Die BRD in den 70er Jahren
Die 1970er Jahre in der Bundesrepublik Deutschland waren eine Zeit des politischen Wandels und der Reformen. Mit dem Beginn der sozialliberalen Koalition unter Führung von Willy Brandt im Jahr 1969 begann eine neue Ära in der deutschen Politik. Brandt, der erste sozialdemokratische Bundeskanzler der Nachkriegszeit, setzte sich für umfangreiche innenpolitische Reformen ein, die unter dem Motto "Mehr Demokratie wagen" standen. Zu den wichtigsten Neuerungen gehörten die Senkung des Wahlalters auf 18 Jahre, eine Reform des Strafrechts mit Fokus auf Resozialisierung, ein neues Betriebsverfassungsgesetz, eine Rentenreform und ein umfassender Bildungsgesamtplan.

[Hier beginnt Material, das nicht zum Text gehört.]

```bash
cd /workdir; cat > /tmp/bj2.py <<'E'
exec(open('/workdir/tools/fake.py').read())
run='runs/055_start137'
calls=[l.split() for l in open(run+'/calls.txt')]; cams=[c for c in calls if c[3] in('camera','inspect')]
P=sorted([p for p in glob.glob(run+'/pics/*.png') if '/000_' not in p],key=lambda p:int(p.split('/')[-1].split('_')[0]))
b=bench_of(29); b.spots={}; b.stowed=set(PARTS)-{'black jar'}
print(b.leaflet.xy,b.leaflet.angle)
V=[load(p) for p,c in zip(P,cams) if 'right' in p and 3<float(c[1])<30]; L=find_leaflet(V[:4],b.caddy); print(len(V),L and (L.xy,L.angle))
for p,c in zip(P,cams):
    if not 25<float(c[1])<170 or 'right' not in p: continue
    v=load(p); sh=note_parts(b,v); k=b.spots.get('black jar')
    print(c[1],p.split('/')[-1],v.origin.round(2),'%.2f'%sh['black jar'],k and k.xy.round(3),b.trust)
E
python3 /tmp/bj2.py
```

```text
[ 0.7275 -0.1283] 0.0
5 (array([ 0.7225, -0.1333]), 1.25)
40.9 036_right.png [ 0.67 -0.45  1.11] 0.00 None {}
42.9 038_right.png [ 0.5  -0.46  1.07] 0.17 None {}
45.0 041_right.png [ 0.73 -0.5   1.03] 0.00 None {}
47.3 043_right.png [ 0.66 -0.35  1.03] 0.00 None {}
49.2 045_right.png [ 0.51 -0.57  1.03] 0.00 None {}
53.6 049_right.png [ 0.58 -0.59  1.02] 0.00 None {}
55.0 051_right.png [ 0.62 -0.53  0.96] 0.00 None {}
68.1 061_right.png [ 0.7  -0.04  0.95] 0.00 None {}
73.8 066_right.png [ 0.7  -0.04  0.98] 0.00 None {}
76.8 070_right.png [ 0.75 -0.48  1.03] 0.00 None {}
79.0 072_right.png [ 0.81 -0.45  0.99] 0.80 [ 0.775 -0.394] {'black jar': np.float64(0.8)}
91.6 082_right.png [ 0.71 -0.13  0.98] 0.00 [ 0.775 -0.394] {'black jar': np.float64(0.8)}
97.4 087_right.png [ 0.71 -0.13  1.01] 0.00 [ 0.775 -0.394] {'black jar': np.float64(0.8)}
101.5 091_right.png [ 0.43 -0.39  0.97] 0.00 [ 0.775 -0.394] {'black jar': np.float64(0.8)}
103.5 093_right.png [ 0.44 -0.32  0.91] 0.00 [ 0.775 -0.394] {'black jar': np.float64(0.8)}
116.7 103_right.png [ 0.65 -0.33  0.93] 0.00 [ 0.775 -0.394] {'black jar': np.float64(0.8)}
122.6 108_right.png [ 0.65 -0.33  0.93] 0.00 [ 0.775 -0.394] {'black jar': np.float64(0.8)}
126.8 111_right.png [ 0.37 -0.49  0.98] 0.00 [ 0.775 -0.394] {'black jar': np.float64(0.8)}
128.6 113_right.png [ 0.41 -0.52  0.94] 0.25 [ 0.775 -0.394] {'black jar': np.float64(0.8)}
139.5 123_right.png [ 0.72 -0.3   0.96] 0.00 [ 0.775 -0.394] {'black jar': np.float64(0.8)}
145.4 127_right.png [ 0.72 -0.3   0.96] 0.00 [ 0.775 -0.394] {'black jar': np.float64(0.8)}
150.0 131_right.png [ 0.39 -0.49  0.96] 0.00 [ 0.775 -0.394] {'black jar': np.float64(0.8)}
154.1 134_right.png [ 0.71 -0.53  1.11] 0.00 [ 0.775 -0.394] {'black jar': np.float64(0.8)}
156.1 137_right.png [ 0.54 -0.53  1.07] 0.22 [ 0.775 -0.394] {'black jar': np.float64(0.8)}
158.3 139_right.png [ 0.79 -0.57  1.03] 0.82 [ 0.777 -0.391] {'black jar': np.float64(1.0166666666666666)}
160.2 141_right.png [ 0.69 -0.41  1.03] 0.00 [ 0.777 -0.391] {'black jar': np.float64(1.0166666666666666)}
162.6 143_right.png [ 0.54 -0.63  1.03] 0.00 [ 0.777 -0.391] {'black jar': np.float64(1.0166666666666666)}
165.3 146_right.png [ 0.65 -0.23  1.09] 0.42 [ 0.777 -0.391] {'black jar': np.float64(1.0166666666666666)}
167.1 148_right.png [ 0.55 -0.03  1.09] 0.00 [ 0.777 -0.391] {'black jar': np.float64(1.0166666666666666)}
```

Zitat: "Mehr Demokratie wagen" - Willy Brandts Leitspruch für seine Reformpolitik.
Parallel zu den innenpolitischen Reformen verfolgte Brandt eine neue Ostpolitik, die auf "Wandel durch Annäherung" setzte. Ziel war es, die zunehmende Entfremdung zwischen der BRD und der DDR zu verhindern. Diese Politik führte zu Friedensverträgen mit Ostblockstaaten und dem Grundlagenvertrag mit der DDR. Die Bevölkerung unterstützte diesen Kurs, was sich im Wahlsieg der SPD 1972 widerspiegelte.
Highlight: Die neue Ostpolitik Brandts war ein Meilenstein in den deutsch-deutschen Beziehungen und trug zur Entspannung des Ost-West-Konflikts bei.
Nach Brandts Rücktritt 1974 aufgrund einer Spionageaffäre übernahm Helmut Schmidt das Amt des Bundeskanzlers. Seine Amtszeit war geprägt von wirtschaftlichen Herausforderungen, insbesondere der Ölkrise von 1973, die zu einem starken Anstieg der Ölpreise führte. Trotz dieser Schwierigkeiten gelang es Schmidt, wichtige außenpolitische Initiativen voranzutreiben, wie die Konferenz über Sicherheit und Zusammenarbeit in Europa (KSZE) 1975, die einen wichtigen Schritt zur Entspannung zwischen Ost und West darstellte.
Ein weiterer bedeutender Moment in Schmidts Amtszeit war der NATO-Doppelbeschluss von 1979, der die Stationierung amerikanischer Mittelstreckenraketen in der BRD vorsah. Diese Entscheidung war höchst umstritten und trug zur wachsenden Friedensbewegung in Deutschland bei.
Vocabulary: NATO-Doppelbeschluss - Eine Strategie der NATO, die vorsah, Verhandlungen über die Begrenzung nuklearer Mittelstreckenwaffen anzubieten und gleichzeitig die Stationierung neuer Raketen in Westeuropa zu planen.
Die anhaltende Wirtschaftskrise führte schließlich 1982 zu einem konstruktiven Misstrauensvotum gegen Helmut Schmidt, wodurch Helmut Kohl von der CDU neuer Bundeskanzler wurde. Dieser Machtwechsel markierte das Ende der sozialliberalen Ära und den Beginn einer neuen politischen Phase in der Bundesrepublik Deutschland.